I spent the first ten years of my life in rural Ireland, i tell you'd get a mad farmer that would think that the tree on the right could stop a car spoiling his field, but forget about the gate being able to be opened lol
 
Wasn't there to trick anybody. It was one of those things I noticed after it got posted. My fault really, not best at thinking about what I'm gonna say before I type it! I hate this internet thingy sometimes. :(
 
We crop with our eyes all the time, by which I mean when you look in a shop window you don't just look at everything all at once, you selectively 'zone in' on one smaller area at a time. When you look at a view in real life your eye picks out the interesting bits ( e.g. the way the light plays on a hill). All you are doing when you crop an image is telling people 'this bit is what interested me' It's 'this bit' I was photographing, the fact that the camera lens took in more than that is coincidental and of no importance. I could have gone closer, used a different lens but I didn't so here's the crop, accept it!

I think the hardest thing for a photographer (at least for me) to do is to look at the whole picture, to not zone in, take in a whole scene and make it work as an image. The fact that we can now relatively easily doctor an image to remove e.g. unsightly overhead wires is just progress, 100 years ago there were fewer overhead wires to worry about but things change so our methods change too.
 
One of the reasons why Bresson is so admired, was because he could just pluck a moment out of the air, in one instance capturing it perfectly in the frame. Imposing his vision upon the scene that laid before him with mm second timing.
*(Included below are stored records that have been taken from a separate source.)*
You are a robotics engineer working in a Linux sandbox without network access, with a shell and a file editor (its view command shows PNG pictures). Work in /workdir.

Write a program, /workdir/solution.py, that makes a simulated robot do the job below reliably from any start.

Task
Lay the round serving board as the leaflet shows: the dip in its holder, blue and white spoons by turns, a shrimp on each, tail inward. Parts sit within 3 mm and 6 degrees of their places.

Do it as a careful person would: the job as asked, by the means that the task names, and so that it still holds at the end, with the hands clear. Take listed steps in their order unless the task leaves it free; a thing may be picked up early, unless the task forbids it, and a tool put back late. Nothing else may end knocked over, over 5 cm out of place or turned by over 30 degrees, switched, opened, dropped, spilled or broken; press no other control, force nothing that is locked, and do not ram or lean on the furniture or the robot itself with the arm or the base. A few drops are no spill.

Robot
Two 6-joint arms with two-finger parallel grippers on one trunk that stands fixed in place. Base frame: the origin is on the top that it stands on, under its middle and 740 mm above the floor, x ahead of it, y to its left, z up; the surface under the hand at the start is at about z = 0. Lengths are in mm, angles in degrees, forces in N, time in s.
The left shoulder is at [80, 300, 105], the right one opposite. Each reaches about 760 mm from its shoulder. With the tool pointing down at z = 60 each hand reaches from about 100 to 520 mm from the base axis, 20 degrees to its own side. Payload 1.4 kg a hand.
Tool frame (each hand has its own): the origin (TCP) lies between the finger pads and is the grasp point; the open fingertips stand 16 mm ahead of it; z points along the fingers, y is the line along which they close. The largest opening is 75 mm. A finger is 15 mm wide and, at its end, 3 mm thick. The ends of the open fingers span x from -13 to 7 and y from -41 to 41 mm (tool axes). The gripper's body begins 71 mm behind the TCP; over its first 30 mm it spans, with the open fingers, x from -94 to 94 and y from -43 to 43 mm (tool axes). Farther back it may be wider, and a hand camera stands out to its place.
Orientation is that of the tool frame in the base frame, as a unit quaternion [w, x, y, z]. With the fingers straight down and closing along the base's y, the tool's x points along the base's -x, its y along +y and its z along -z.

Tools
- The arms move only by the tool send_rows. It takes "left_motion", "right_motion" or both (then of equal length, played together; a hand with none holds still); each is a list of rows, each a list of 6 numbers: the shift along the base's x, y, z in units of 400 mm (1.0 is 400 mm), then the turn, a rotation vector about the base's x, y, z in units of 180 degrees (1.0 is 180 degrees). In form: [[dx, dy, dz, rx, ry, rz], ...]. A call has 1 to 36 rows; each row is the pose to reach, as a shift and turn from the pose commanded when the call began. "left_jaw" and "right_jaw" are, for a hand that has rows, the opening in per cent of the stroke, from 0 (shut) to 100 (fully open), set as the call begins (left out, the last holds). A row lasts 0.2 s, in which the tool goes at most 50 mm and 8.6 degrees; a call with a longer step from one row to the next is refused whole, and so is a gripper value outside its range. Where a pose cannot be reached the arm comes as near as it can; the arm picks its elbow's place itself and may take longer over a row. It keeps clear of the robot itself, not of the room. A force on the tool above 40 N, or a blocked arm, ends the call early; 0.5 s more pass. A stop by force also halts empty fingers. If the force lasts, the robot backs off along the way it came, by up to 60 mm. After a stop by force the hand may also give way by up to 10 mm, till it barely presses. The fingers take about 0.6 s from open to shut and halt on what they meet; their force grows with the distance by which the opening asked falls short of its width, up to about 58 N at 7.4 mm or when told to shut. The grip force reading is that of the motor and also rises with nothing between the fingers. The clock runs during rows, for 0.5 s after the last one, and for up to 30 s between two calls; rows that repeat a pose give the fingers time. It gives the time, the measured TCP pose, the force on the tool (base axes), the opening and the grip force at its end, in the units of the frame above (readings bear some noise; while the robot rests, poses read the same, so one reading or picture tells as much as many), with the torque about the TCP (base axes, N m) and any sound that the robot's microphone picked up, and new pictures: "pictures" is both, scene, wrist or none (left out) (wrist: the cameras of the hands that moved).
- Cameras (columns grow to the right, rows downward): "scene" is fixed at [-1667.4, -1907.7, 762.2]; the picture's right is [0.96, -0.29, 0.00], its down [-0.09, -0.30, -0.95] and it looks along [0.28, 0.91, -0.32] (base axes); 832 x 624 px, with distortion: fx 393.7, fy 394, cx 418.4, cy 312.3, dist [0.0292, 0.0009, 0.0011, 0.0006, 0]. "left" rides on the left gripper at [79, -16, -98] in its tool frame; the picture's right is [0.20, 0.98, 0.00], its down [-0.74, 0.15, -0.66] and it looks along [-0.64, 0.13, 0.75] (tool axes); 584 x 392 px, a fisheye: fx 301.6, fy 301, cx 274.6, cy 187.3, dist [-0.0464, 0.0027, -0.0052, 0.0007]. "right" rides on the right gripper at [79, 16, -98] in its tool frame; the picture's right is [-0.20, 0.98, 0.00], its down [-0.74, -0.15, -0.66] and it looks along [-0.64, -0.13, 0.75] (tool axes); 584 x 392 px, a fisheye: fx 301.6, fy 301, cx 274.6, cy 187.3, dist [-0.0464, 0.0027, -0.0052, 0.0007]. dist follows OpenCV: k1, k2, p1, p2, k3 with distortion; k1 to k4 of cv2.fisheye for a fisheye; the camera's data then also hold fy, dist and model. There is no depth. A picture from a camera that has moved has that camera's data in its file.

There is real artistry to that, he treated the frame like a canvas in many ways.

Manipulation is nothing new, it's always been possible to manipulate photographs, which is demonstrated here.

http://www.talkphotography.co.uk/forums/showpost.php?p=122061&postcount=34

Bresson manipulated with his eye

I'm not against cropped photos at all. But i don't get people getting home and realizing that 30 50 % of a photo something they have created has to go.

Out of all the replies to a shot shared on forums, with out doubt cropping is the most likely reply. I think that's a shame in some ways

But i do enjoy cropped images, Bresson is not actually my fav photographer, he's a man i admire i love his work. But my favourite photographer is Diane Arbus, who did crop her images

So i'm not against cropping, i'm against the idea of sanitising or salvaging a photograph.